Morogoro fuel truck disaster hits new national record

Dar es Salaam. The Morogoro fuel tanker disaster hit a new national record to become the worst such tragedy in the recent past after the death toll reached 100 yesterday.

Across the African continent, the August 10 becomes the fourth deadliest such accident after the Muhimbili National Hospital (MNH) announced the death of one more person from the accident Wednesday.

Fifteen survivors now remain -- down from the 47, who were transferred from Morogoro to Dar es Salaam on a chopper -- following the accident.

At least 30 of the victims died in the days after the accident, in which a fireball engulfed a crowd thronging to collect petrol from an overturned tanker.

Since their transfer to the MNH, it’s been a tricky battle for survival for the victims who suffered serious burns -- some as bad over 80 per cent.

Granted, it’s been a hectic and testing time for medics at the country’s main referral hospital where 13 survivors are still in the Intensive Care Unit.

Many of the victims are motorbike taxi drivers who rushed to the scene to try to siphon off leaking petrol.

The explosion was triggered when a man tried to take the truck’s battery, creating sparks that ignited the fuel.

Until the latest accident, the worst calamity occurred in Mbeya in 2002 in which 40 people died and 100 injured when an oil tanker overturned.

Again in Morogoro, 18 people perished when a tanker collided with a bus in April 2015.

A string of such disasters

- South Sudan, September 16, 2015: At least 203 people are killed and 150 injured as people try to recover fuel from an oil tanker following a road accident west of the capital Juba.

- Kenya, January 31, 2009: Flames engulf a crowd scooping fuel when a tanker overturns near Molo, northwest of the capital Nairobi, killing some 122 people.

- Niger, May 6, 2019: At least 76 people die in an explosion near the airport of the capital Niamey. Most of the victims were trying to collect fuel flowing from the overturned truck when the blast occurred.
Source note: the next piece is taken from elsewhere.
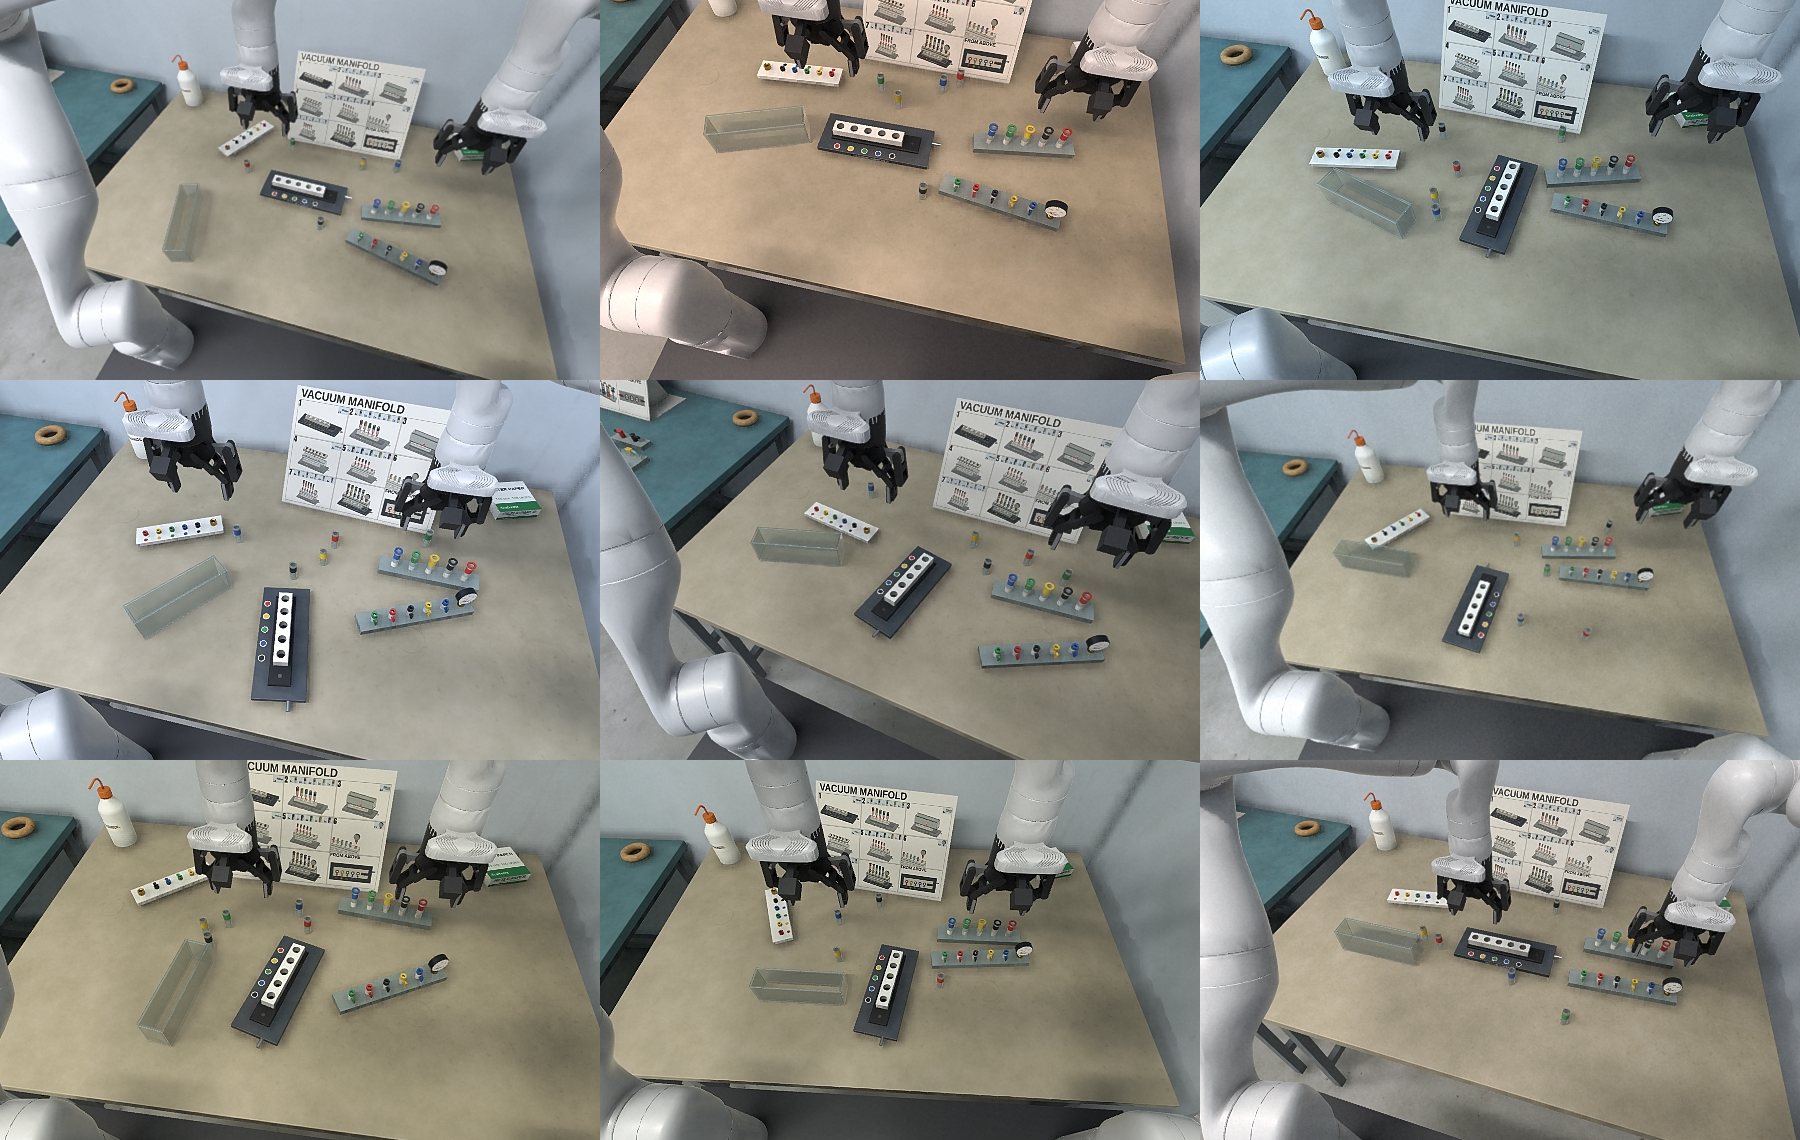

- DR Congo, October 6, 2018, Democratic Republic of Congo: At least 53 people are killed when an oil tanker collides with another vehicle and catches fire on a highway west of the capital Kinshasa.

- Mozambique, November 17, 2016: At least 93 people are killed when an oil tanker carrying petrol explodes in the west of the country. Hundreds were trying to siphon off the fuel at the time.

- Nigeria, May 31, 2015: At least 69 people burn to death in the southeast of the country after a petrol tanker loses control, rams into a busy bus station and bursts into flames.

- July 12, 2012, Nigeria: At least 104 people are killed as they try to recover fuel from a petrol tanker following an accident in the southern River State.

- July 2, 2010, DR Congo: At least 292 people are killed in a petrol tanker blast in the eastern village of Sange. Some victims were trying to recover fuel after the accident; others were watching a World Cup football match nearby.

- October 9, 2009, Nigeria: At least 70 people are killed in the southeastern Anambra state after a petrol tanker explodes and the flames engulf several other vehicles.